ECLI:NL:GHAMS:2007:BA5933
Gerechtshof Amsterdam
- Hoger beroep
- M.A. Goslings
- G.J. Visser
- A.C. Faber
- Rechtspraak.nl
Toetsing van opname in het Incidentenregister aan het Protocol Incidentenwaarschuwingssysteem financiële instellingen
In deze zaak, die voor het Gerechtshof Amsterdam diende, ging het om de opname van gegevens van de geïntimeerde in het Incidentenregister van SNS Bank N.V. De geïntimeerde had een hypothecaire lening aangevraagd, maar SNS had deze aanvraag afgewezen op basis van vermoedens van hypotheekfraude. SNS had de gegevens van de geïntimeerde in het Incidentenregister opgenomen, wat leidde tot een rechtszaak waarin de geïntimeerde verzocht om verwijdering van zijn gegevens uit dit register. Het hof moest beoordelen of de opname van de gegevens gerechtvaardigd was, met inachtneming van de Wet bescherming persoonsgegevens (WBP) en het Protocol Incidentenwaarschuwingssysteem financiële instellingen.
Het hof oordeelde dat de omstandigheden die SNS aanvoerde om de opname te rechtvaardigen, onvoldoende waren. Er was geen strafrechtelijke vervolging ingesteld tegen de geïntimeerde, en de argumenten van SNS over mogelijke betrokkenheid bij hypotheekfraude werden niet overtuigend genoeg bevonden. Het hof concludeerde dat de opname van de gegevens in het Incidentenregister niet kon worden gehandhaafd, omdat er geen reden meer was voor het vastleggen van deze persoonsgegevens. De eerdere beschikking van de rechtbank Utrecht, die de verwijdering van de gegevens had toegewezen, werd dan ook bekrachtigd.

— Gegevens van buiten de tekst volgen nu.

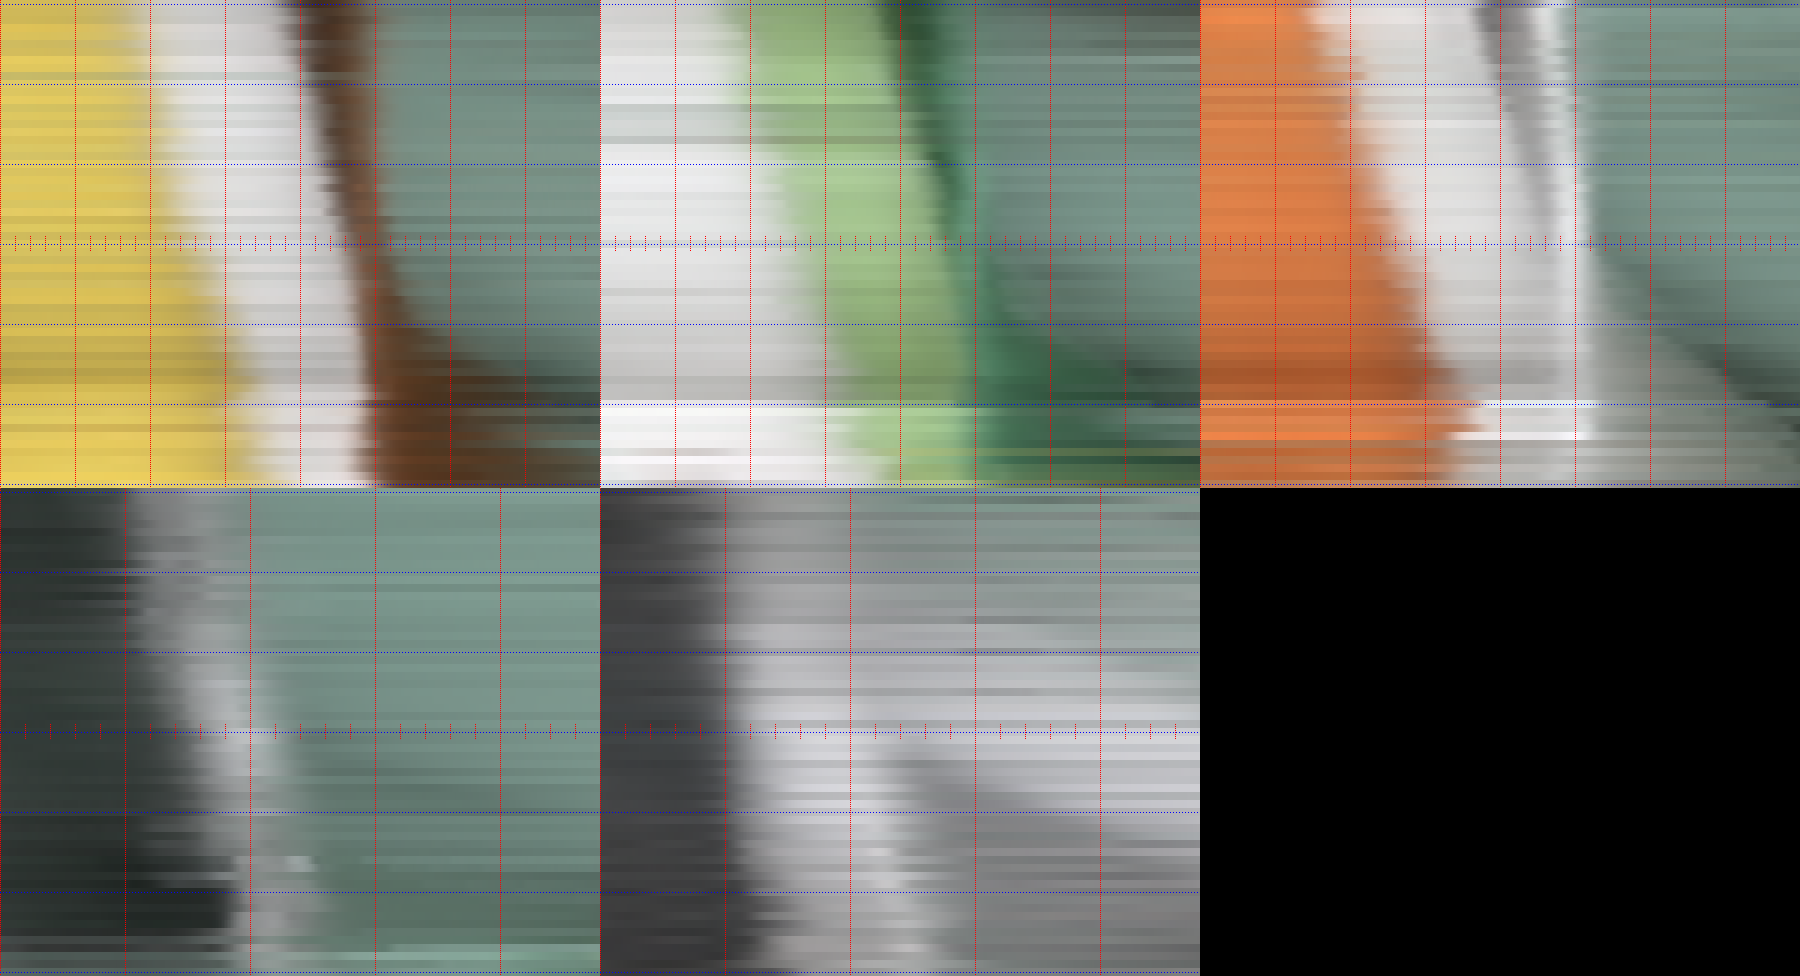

De uitspraak benadrukt het belang van zorgvuldigheid bij de verwerking van persoonsgegevens en de noodzaak om voldoende bewijs te hebben voor het opnemen van gegevens in registers die kunnen leiden tot reputatieschade voor betrokkenen. Het hof stelde vast dat de handelwijze van SNS niet voldeed aan de vereisten van de WBP en het Protocol, en dat de belangen van de geïntimeerde zwaarder wogen dan de argumenten van SNS.